Originally
posted by
tellarion:
Sam, you've been making some great points so far, but this latest one is straight from the mouth of the GOP. Just because you might be a beneficent employer, doesn't mean ANYONE ELSE is. Sure, that may be a bit of fear-mongering and conjecture on my part, but it highlights the reason why laws and regulations are necessary. People have had the ability to purchase their own healthcare for years, but a MASSIVE chunk of people refuse to until they actually get sick. And by then it's too damn late. If people were forced to have some basic health insurance, would they be more or less likely to visit a doctor instead of an emergency room?
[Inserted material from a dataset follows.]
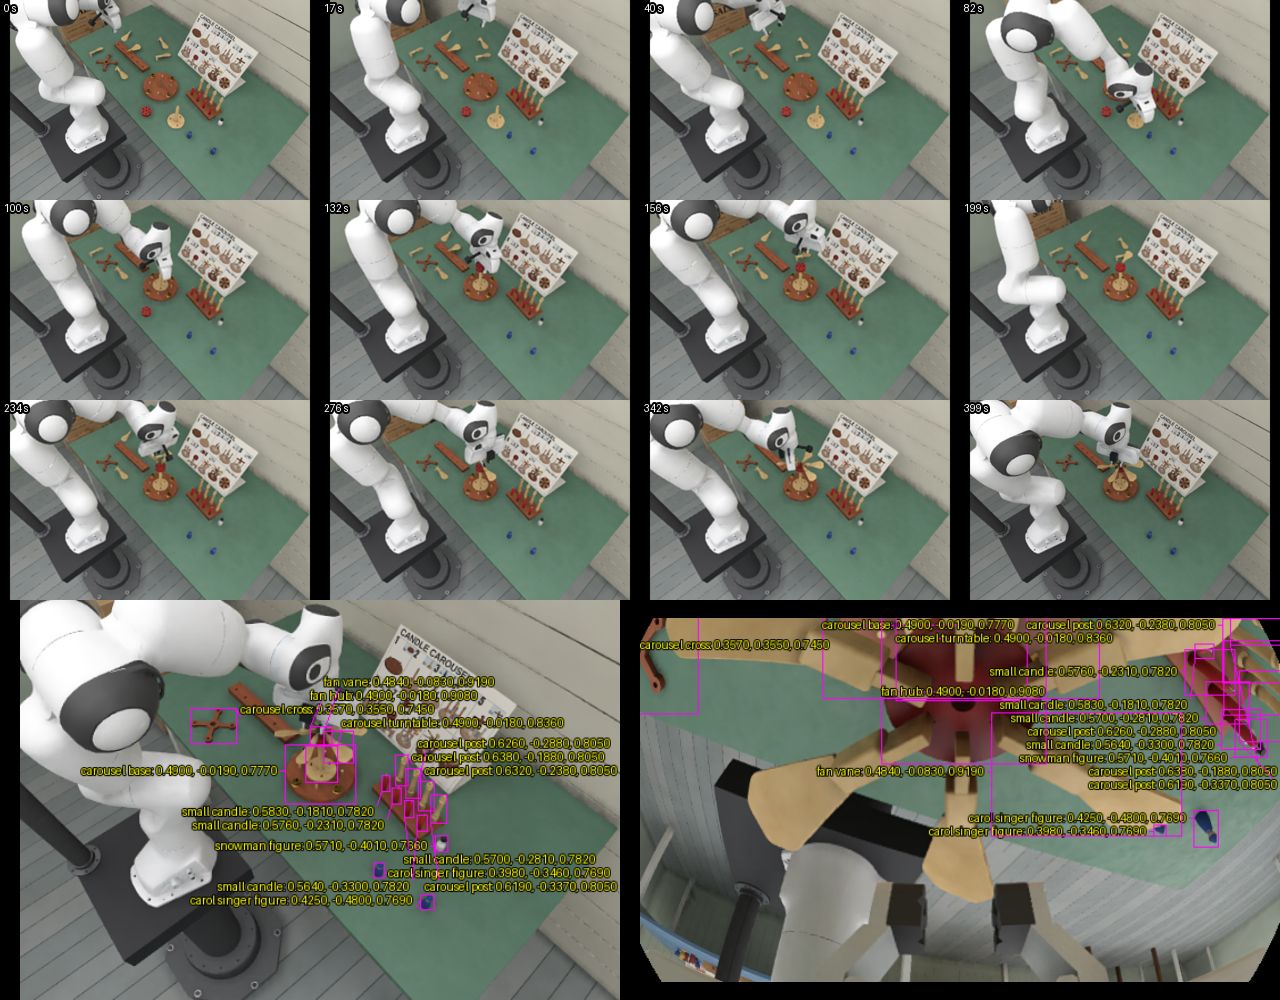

And like Dissident just pointed out, do you really think the rich are better able to manage their money than most people? Well you're right, because they manage to siphon the bulk of it offshore and abuse tax loopholes with their armies of lawyers and tax professionals. There's a reason Romney isn't making his records public: It's EMBARRASSING to the average American.
Let's just go back to deregulating the system, because that has worked SOOOO well!! And trickle down economics? How many godamn times do we have to keep making the SAME MISTAKE and expecting the outcome to be different! Go look up 1929 and the Great Depression and come back and tell me how wildly different the current situation is from back then. Tell me how the Democratic government put programs in place under FDR that gave the rich HUGE tax breaks and DEREGULATED business so that it could pull the rest of us lowly peons up into prosperity with them.
Oh wait, you can't possibly tell me that, because IT DIDN'T HAPPEN.
Thank you for the compliment, tellarion. However, the first line of this response is an example of the red-v-blue attitude that frustrates me so much. I stated what i believe on the subject of wealth theft/redistribution, and on class warfare in general. It happens to line up with what republican politicians *claim* to believe. So what?
I'm someone who in recent years has come to consider himself a libertarian. This means that i believe the only legitimate function of the federal government is to protect our liberty. That's it. Nothing more. It's not their job to take care of me, or to make sure that i don't make bad decisions. It's not their job to make sure that i save for retirement, or that i plan for medical disaster. It's also not their job to save me if i do fail to plan for those events.
I also believe that the federal government has absolutely zero business telling people who they may or may not marry. I don't think they have any business telling people which intoxicants they may choose to consume, even if those intoxicants are horribly bad for them. Do those beliefs make me a mouthpiece for the democrats?
I think we need an immigration system that allows people an affordable way to stay here, *if they are working*. I do not believe that we should reward those who have already come here illegally by moving them to the front of the line ahead of those who play by the rules, but i do believe that if they can demonstrate a willingness and desire to make it on their own, they should have an easy way to do so while applying for citizenship. No law-abiding person, willing to live on the fruits of their own labor, should be denied residency here. I do not think that people who are not citizens should be able to vote however, and i believe we must have methods in place to ensure the integrity of our election process. So which party do i line up with on this one? Am i a repblicratodemican?
And back to my initial post, i want to clarify something. I'm not against big business either. I cannot understand the mindset that because a business has become successful, it all of a sudden becomes this evil entity that must attone for its sins by being forced to give up more of its profits.
I am against federal meddling in business, because the end result is virtually always corruption, and a less level playing field. I don't begrudge my big competitors their success. However, they should not be able to buy politicians, and get themselves exemption from regulations that i have to try to find some way to follow. As long as we allow the federal government to overstep its bounds and engage in regulation that should be left to the states or local governments, this corruption will continue.
And btw, maybe i'm mistaken here, but i thought the financial industry was one of the most heavily regulated industries in the u.S. *before* the big collapse. All the regulation in the world isn't going to help, when giant bureaucracies rule the roost. And you bet i hate the fact that my tax dollars went to those companies which should have been allowed to fail.
I know my company is not an example of a model that all businesses follow. My point though is that it doesn't matter. When you take more money from the successful business, there are two places it will come from. Increased prices - which eventually hit you, the consumer - or lower wages. In the case of a smaller, less profit obsessed business like mine, there simply is no other place for those funds to come from.. For a larger or more profit obsessed company, it just won't come from anywhere else, even if it can. And that does not make the ceo of that company evil. He is choosing to use the fruits of his labor how he sees fit. If his employees think the pay structure is unfair, nobody is forcing them to remain employees there. They have the liberty to leave.
One last thing. I never said "the rich" are better able to manage their money than most people. I said they're better at it than federal bureaucracies, and i think anybody who thinks otherwise is being willfully blind. I think the federal govt rates just barely above the guy in the cardboard house for money management skills.